The progress that has been made in Michigan's child welfare system could be put at risk by a ban on abortion in the wake of the Supreme Court's Roe decision. The effects "could add thousands more children to the system in the coming years and further stretch Michigan’s social services net," MLive quoted Ford School lecturer and former director for the state’s department of human services, Marianne Udow-Phillips.

“From all the research we have today, what it’s telling us is if total bans go into effect for women’s ability to have abortions, we’re going to see significant increases in the number of children who end up in an already overburdened child welfare system," she said.

If an abortion ban were implemented, “We’re going to see more children who are born into situations where their families are not prepared to take care of them,” she said. “We don’t have supports in the state to help those families to the degree that they need it. We already have an overburden child welfare system, and I think more children will end up there.”

“Already, in the existing system, our case workers don’t feel they have the resources and tools to protect and make sure children already in the system are safe," she said.

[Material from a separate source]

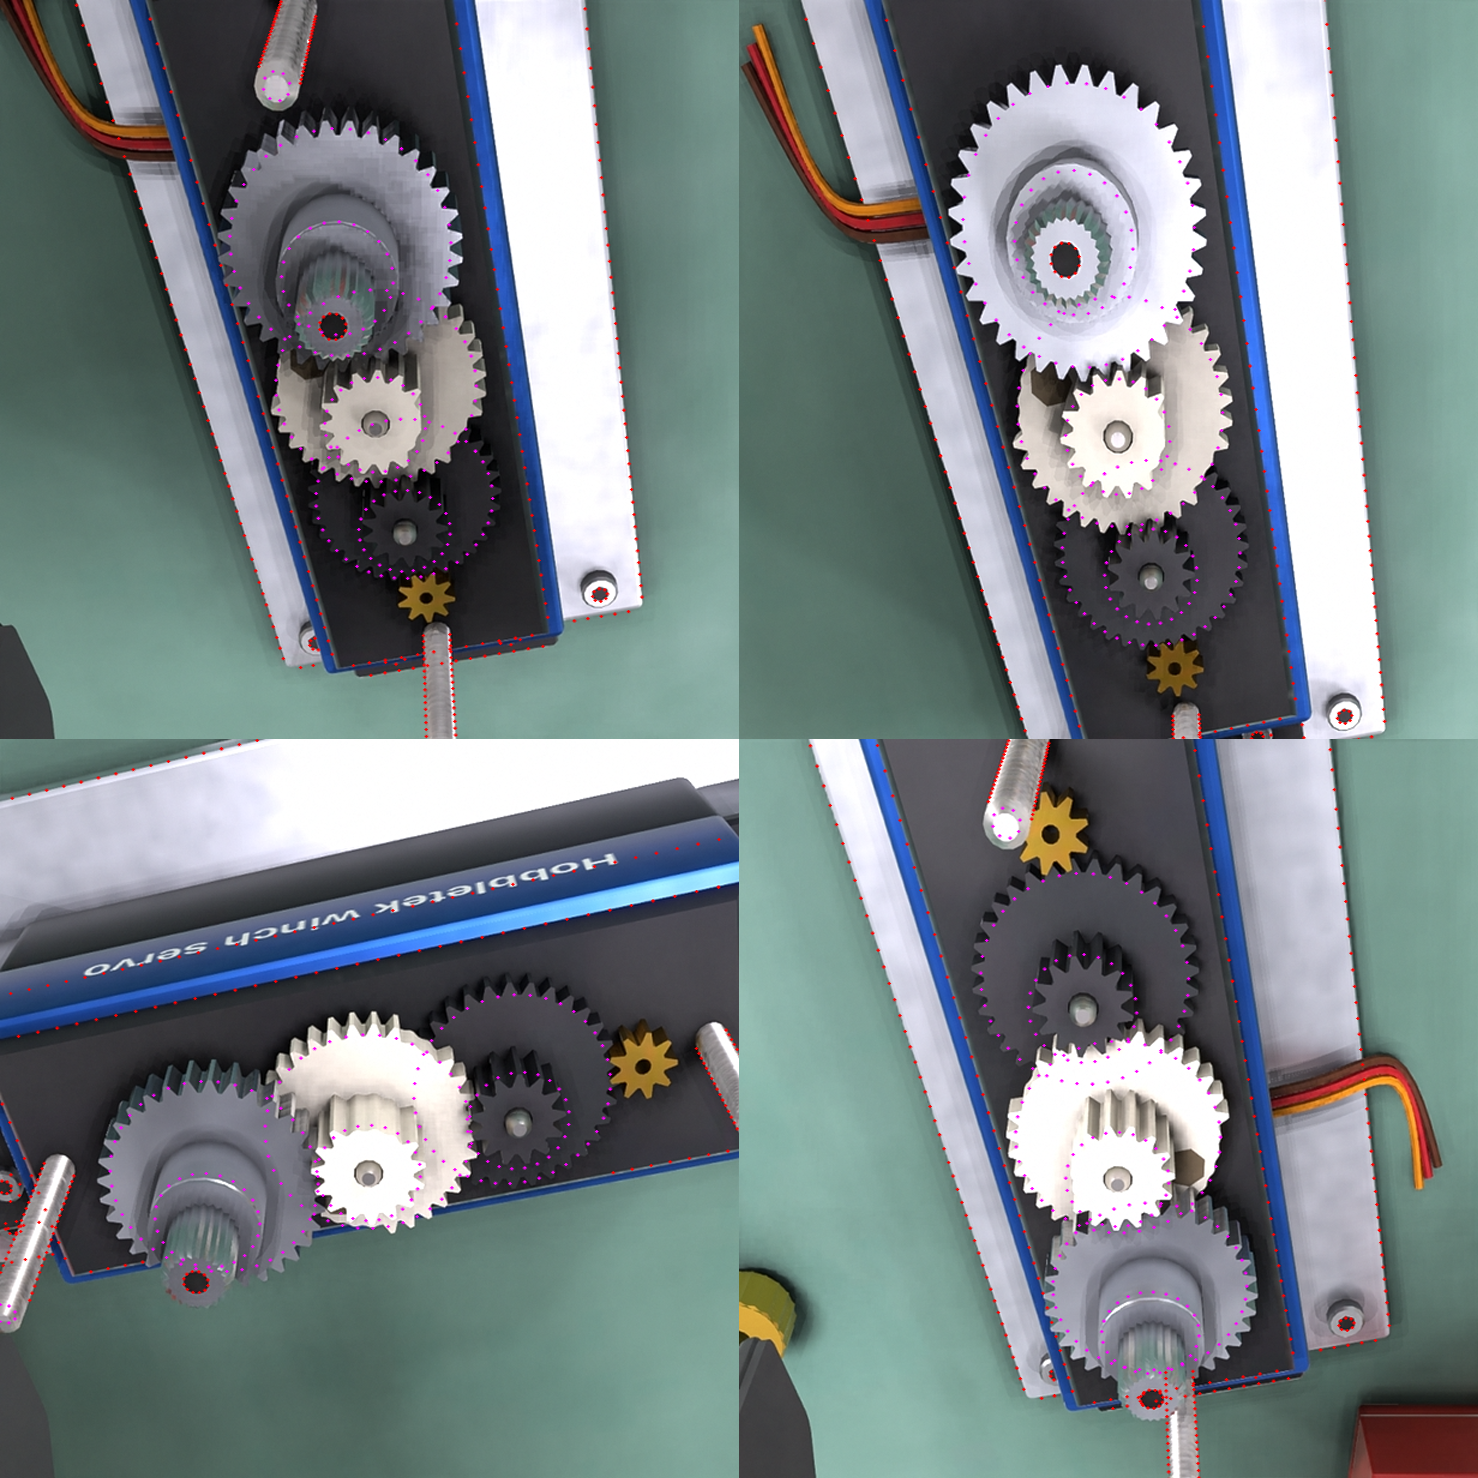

Ford school professor Paula Lantz noted that by criminalizing abortion services, many of those thousands of women will have babies they and their families, as well as the already beleaguered social safety net and child welfare systems, are not equipped to absorb and handle. "We don’t have the capacity to handle the demand right now,” she said.

Lantz also commented on the racial inequities that an abortion ban would exacerbate in another MLive article. She cited findings of the famous Turnaway Study, conducted at the University of California, San Francisco and looking at 1,000 women from clinics in 21 states. Some were “turned away” for abortions and some received abortions. Women who went on to give birth experienced an increase in household poverty lasting at least four years relative to those who received an abortion, according to the much reviewed and cited study. The odds they stayed tethered to abusive partners also increased.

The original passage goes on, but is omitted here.